CPG: Opioid Prescribing for Analgesia After Common Otolaryngology Operations – Research Needs

Research Needs section from CPG Opioid Prescribing for Analgesia After Common Otolaryngology Operations.


Development of this guideline was based on the current body of evidence regarding the opioid-prescribing practices for common otolaryngologic procedures.
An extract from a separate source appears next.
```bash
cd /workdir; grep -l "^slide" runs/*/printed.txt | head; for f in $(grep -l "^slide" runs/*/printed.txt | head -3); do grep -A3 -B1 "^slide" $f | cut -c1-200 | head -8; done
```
As determined by the Guideline Development Group’s review of the literature, assessment of current clinical practices, and determination of evidence gaps, research needs were determined as follows:

  1. What are the benefits of preoperative counseling on postoperative pain outcomes?
  2. What is the duration and severity of pain for specific otolaryngology surgical procedures?
  3. How do specific procedural and patient factors modify postoperative pain?
  4. In patients at risk for increased postoperative pain, how is that effectively managed?
  5. What is the optimal way to counsel patients preoperatively?
  6. How have prescription-monitoring-programs influenced management of postoperative pain?
  7. Are there specific predictors of OUD in otolaryngologic surgical patients?
  8. How do opioid risk assessment and postoperative prescribing differ in the pediatric otolaryngologic population?
  9. What interventions reduce risk of OUD for patients after surgery?
  10. Is gabapentin helpful to control postoperative pain and reduce opioid use in otolaryngology patients?
  11. Are some otolaryngology patients at higher risk for cardiovascular morbidity from COX-2 inhibitors?
  12. Which otolaryngology surgical procedures are associated with prolonged opioid use and symptoms of postoperative opioid withdrawal?
  13. What is the risk of bleeding after surgery, by procedure, when using ibuprofen postoperatively?
  14. What specific combinations of medications optimally balance pain control, risks, and cost?
  15. Are scheduled doses of acetaminophen and NSAIDs superior to as-needed regimens?
  16. Does staggering the timing of acetaminophen and NSAIDs improve postoperative pain control?
  17. What are the current trends in opioid prescribing for otolaryngologic surgery, and what are the key factors (eg, patient awareness, patient education, provider awareness, and provider education) that affect the trends?
  18. When nonopioids are used as first-line therapy, what is the impact on opioid consumption?
  19. What are the usual durations for opioid therapy after each of the most common otolaryngologic surgical procedures?
  20. What is the best strategy to de-escalate postoperative pain treatment?
  21. What percentage of patients dispose of unused opioids after recovery from otolaryngologic surgery?
  22. What is the most effective educational approach to promote disposal of unused opioids?
  23. Do the expectations of the duration and severity of surgical pain by providers correlate with postoperative assessments by patients?
  24. What are optimal measurements/scales for pain and indicators for quality of recovery after otolaryngology surgery?
  25. Are there racial or gender biases that impact the prescribing of opioids, the education about opioids, or risk of developing OUD after surgery?